The exhibit spans the entire range of Rodin’s legacy from early works “The Mask of the Man with the Broken Nose” and “Saint John the Baptist Preaching,” to studies from some of Rodin’s major monuments such as “The Gates of Hell” and “The Burghers of Calais.” Also included are Rodin’s statues of the artists “Claude Lorrain” and “Jules Bastien-Lepage” from the heyday of the Parisian art scene.
At the peak of his career Auguste Rodin (1840–1917) was regarded as the greatest sculptor since Michelangelo. Leaving behind 19th-century academic traditions, Rodin created his own form of artistic expression. He focused on the vitality of the human spirit by using a vigorous modeling technique that emphasized his personal response to the tale being told.
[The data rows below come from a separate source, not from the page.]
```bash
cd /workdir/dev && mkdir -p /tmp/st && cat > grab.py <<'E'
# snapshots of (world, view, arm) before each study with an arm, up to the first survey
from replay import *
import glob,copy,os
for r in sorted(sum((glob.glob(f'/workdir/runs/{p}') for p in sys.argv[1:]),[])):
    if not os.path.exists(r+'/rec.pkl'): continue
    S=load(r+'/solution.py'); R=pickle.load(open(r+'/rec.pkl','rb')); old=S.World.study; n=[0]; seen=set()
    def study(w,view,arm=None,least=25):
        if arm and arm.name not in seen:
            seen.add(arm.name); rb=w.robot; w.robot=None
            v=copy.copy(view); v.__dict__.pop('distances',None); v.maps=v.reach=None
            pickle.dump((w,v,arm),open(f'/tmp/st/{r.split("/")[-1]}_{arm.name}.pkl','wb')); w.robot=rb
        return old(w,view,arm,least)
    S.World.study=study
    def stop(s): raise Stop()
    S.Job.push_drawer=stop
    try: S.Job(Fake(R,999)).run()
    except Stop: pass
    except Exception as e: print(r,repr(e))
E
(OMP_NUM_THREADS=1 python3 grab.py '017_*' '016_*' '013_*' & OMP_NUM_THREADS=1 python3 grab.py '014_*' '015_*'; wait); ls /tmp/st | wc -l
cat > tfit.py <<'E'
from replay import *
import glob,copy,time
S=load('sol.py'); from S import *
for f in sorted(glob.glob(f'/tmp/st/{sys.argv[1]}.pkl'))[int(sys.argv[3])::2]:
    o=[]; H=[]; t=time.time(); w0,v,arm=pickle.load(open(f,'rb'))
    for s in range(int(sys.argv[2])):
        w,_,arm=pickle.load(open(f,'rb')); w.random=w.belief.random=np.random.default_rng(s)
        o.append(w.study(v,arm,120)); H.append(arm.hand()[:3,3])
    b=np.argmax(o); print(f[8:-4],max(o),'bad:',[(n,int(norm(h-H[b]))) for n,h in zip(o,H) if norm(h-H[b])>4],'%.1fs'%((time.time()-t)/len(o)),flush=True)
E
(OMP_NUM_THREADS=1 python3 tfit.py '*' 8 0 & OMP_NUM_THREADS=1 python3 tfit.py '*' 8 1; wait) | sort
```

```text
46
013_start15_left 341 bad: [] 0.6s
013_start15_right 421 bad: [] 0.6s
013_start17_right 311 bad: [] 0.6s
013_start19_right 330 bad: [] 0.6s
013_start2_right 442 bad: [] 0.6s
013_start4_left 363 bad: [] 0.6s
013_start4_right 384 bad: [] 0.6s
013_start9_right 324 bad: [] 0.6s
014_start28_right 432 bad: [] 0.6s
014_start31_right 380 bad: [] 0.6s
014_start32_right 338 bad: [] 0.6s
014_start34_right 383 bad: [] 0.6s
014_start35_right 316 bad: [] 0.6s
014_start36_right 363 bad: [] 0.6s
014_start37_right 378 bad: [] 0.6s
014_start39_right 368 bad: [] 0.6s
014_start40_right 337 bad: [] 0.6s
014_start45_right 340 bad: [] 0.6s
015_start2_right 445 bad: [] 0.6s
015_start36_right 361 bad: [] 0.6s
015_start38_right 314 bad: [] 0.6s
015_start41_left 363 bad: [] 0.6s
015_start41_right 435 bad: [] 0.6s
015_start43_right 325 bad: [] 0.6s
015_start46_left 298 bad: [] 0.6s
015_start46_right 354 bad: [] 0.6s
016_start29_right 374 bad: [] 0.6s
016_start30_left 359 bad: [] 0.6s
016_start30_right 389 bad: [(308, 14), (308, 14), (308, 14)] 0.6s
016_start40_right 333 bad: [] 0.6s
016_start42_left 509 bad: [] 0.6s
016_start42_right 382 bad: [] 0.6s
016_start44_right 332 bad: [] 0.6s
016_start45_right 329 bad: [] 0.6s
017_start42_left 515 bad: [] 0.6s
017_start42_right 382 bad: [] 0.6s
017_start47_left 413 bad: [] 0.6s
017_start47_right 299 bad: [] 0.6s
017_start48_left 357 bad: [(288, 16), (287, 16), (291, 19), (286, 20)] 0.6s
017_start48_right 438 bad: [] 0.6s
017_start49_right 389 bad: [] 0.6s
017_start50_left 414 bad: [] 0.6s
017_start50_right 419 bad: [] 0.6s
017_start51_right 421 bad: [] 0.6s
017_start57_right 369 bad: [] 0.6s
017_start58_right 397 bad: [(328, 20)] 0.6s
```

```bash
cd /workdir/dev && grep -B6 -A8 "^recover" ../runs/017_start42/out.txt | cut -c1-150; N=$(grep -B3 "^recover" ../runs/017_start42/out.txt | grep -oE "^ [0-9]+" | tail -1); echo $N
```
His works were purposely obscure in their meaning, allowing the viewer to bring his or her own imagination to bear in the story behind the work.
Today, Rodin’s pioneering figurative sculpture is considered a crucial link between traditional and modern art.
“We are very pleased bring this wonderful exhibition to the Grand Traverse region,” says Eugene Jenneman, Director of the Dennos Museum Center, “It is a fine exhibition to offer during our 15th anniversary year and a great opportunity for students to encounter one the great figurative sculptors of all time during our traditional school field trip season.”
The exhibition is courtesy of the Iris & B. Gerald Cantor Foundation, which provided the collection. The Dennos is open daily 10 a.m. to 5 p.m. and Sunday 1-5 p.m. Admission is $4 adults, $2 for children and free to museum members.